“Something happened. They want everyone in the conference room,” said Angela’s coworker from the doorway. Angela looked up from her computer, ready to complain about the interruption, but one look at the woman’s face changed her mind.
She set her phone on vibrate and slid it into her pocket in case one of her boys tried to call her. She joined her coworkers streaming down the hallway like a school of fish. The entire Child Protective Services Division, where Angela worked as a social worker, assembled in the conference room. The division director held up her hand for silence. “If you follow the news, you know that an oil spill occurred off the coast of Louisiana a few days ago. To clean it up, the oil company released oil-eating bacteria into the ocean, which is apparently a common practice, I don’t know, sorry, I don’t follow this kind of scientific stuff much. According to the news, the bacteria ate the spill and jumped to land, where it’s spreading across the country, eating crude oil. The scientists who created the bacteria can’t seem to stop it. I have no idea what this means, people. But they’re saying we’ll have no more gas. Could get crazy. I’m closing this CPS office for the time being. When this blows over, you have a job waiting for you here. It has been an honor…” She choked up and simply put her hand over her heart.

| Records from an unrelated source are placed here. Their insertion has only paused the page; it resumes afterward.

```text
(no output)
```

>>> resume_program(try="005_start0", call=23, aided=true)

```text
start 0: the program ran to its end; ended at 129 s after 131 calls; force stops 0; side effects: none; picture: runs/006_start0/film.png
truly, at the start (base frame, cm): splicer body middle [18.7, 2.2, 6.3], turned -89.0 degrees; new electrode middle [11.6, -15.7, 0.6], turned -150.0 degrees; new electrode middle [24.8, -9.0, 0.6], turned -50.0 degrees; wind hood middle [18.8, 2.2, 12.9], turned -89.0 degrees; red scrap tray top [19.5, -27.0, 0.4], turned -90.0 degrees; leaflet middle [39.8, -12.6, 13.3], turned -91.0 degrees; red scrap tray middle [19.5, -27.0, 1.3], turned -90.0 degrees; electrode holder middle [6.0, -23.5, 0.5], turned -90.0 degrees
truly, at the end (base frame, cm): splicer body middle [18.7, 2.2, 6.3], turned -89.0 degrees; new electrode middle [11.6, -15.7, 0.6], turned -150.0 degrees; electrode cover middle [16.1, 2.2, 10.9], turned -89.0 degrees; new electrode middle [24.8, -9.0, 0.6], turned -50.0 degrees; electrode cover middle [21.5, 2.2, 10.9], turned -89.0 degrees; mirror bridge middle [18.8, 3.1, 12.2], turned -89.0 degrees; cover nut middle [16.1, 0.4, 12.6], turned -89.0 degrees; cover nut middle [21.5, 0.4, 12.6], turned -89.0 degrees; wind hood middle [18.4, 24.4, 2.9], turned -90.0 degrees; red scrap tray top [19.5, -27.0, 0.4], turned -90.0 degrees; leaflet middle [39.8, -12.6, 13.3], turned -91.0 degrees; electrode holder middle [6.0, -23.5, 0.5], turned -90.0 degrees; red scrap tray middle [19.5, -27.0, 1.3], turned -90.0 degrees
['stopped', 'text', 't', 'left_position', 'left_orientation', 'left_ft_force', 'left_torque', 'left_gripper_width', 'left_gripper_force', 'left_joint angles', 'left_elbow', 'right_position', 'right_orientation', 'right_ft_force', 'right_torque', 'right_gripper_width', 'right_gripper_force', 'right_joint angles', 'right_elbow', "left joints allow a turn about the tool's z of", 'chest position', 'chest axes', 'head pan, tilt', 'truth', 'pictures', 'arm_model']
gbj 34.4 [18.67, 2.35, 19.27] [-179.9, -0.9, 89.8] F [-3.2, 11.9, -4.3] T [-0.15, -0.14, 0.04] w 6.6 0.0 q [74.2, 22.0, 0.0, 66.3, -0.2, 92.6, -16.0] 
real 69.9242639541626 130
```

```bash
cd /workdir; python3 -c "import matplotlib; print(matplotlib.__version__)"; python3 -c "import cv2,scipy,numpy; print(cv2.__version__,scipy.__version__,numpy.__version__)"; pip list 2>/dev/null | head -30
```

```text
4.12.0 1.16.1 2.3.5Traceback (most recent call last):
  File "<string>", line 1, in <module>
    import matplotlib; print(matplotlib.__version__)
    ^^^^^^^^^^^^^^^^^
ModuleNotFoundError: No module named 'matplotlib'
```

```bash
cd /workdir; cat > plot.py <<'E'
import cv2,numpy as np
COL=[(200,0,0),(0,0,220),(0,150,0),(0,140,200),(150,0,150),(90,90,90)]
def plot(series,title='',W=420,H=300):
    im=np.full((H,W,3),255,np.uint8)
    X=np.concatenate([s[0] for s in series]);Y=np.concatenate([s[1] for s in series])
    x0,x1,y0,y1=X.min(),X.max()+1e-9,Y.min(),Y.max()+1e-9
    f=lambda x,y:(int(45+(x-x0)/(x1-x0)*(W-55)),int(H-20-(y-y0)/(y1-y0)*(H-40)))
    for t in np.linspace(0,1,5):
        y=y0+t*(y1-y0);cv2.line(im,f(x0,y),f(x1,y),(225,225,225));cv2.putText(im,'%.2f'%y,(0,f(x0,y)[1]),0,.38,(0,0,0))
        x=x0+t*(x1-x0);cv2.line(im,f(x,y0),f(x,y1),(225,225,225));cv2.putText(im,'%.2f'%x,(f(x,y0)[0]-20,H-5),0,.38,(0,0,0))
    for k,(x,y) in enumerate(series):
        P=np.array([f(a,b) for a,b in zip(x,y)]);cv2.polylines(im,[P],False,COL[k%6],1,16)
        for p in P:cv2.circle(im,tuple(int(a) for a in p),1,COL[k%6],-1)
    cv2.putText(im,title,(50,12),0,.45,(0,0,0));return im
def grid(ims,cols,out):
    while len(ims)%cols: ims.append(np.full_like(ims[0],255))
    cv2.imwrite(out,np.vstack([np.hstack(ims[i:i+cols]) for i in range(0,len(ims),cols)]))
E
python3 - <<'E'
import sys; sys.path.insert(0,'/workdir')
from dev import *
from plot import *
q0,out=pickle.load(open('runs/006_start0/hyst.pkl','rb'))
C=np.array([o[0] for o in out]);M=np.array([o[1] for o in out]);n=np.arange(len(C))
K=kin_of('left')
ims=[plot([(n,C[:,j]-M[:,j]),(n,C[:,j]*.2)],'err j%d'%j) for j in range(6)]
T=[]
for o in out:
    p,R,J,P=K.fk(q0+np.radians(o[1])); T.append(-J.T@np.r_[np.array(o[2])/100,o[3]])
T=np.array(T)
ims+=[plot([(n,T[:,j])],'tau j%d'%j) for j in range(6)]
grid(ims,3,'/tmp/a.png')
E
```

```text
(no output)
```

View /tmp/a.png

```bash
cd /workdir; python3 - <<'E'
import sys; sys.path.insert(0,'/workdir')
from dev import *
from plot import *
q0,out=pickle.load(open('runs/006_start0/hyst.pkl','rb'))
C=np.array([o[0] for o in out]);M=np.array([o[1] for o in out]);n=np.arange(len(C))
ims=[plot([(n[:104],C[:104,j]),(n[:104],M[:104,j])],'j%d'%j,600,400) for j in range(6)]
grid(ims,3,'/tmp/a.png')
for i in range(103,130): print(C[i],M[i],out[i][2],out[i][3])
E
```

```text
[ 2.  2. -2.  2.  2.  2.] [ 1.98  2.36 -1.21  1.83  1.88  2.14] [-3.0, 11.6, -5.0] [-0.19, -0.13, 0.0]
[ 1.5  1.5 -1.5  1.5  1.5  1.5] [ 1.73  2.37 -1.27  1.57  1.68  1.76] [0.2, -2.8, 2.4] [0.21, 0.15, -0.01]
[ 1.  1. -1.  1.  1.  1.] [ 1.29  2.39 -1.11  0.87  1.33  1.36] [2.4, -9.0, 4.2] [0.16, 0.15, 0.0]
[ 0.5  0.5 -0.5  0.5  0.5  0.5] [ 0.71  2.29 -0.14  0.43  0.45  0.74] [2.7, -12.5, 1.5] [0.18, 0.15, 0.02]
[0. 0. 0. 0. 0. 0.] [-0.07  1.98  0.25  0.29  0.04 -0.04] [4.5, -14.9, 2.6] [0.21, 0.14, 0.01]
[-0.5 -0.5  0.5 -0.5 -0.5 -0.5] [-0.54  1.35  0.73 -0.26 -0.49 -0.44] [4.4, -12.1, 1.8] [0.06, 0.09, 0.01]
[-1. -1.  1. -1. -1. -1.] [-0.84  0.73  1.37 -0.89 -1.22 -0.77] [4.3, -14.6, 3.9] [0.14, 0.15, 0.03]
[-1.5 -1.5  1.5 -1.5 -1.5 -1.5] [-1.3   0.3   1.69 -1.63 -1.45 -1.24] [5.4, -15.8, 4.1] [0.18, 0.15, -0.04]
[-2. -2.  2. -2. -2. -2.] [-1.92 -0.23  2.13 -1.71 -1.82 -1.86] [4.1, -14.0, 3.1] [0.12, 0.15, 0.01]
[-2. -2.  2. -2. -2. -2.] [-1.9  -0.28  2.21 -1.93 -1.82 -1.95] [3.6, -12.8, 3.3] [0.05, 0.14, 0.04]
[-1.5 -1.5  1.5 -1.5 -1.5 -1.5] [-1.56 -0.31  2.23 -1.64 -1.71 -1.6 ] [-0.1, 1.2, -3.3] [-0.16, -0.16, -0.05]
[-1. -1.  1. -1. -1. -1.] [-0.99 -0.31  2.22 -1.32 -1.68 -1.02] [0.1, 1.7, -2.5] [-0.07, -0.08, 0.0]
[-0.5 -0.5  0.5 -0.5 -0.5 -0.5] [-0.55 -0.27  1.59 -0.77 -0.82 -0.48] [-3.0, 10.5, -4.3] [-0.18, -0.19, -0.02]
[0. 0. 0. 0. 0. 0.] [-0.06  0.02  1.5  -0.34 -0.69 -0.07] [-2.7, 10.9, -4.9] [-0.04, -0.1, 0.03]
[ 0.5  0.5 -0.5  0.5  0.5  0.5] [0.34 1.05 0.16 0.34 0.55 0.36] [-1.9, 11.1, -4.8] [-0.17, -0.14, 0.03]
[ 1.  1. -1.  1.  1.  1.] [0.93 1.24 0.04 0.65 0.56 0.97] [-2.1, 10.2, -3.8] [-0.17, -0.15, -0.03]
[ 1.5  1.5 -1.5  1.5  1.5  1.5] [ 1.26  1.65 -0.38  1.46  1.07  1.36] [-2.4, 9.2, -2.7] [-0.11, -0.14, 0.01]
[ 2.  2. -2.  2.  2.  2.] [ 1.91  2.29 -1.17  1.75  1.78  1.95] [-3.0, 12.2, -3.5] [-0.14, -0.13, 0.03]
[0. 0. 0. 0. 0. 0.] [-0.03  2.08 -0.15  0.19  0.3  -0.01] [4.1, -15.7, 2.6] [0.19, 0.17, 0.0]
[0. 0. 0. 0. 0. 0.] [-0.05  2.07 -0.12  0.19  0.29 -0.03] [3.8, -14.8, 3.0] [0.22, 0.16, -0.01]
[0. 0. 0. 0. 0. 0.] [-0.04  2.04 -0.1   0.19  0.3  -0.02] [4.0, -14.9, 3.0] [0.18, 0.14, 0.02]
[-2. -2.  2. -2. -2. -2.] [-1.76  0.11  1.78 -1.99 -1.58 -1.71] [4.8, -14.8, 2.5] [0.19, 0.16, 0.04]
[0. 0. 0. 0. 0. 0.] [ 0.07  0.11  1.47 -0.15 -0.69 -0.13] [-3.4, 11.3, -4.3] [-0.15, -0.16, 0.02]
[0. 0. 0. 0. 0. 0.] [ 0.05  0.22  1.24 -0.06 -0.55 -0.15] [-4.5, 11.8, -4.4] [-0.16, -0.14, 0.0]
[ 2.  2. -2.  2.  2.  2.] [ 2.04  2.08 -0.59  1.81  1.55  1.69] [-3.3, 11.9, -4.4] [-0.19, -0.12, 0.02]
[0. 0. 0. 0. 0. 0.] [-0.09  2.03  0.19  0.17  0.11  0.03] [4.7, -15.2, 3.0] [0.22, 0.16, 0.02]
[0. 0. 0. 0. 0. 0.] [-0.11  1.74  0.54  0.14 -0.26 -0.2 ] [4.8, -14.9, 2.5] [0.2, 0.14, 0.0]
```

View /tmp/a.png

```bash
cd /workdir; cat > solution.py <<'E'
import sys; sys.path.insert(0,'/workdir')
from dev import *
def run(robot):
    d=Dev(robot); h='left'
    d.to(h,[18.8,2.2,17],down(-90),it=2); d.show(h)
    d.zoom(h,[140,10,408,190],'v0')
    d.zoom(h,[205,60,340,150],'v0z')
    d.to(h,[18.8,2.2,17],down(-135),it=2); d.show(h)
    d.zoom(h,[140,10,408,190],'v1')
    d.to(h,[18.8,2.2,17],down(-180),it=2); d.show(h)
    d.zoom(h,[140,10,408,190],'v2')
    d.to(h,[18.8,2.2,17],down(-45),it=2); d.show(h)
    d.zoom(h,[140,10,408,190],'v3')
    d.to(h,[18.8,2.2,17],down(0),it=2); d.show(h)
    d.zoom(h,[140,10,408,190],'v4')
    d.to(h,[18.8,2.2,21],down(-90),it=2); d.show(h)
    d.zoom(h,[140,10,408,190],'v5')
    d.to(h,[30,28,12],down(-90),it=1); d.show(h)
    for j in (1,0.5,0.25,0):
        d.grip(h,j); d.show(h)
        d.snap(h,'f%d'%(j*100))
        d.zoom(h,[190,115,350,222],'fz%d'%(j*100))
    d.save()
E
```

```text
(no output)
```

For a moment Angela thought the whole thing was a prank set up by a warped reality show. Everyone looked confused and stunned. The director’s words sunk in about as swiftly as water poured on concrete. The room bulged with professionals trained to assist people in crisis, but this wasn’t your garden-variety crisis. At first no one moved, and then, as if instantaneously zapped out of a frozen state, everyone moved at once in a million directions.
Angela needed to reach her sons and see them safe home because the world had just cracked open.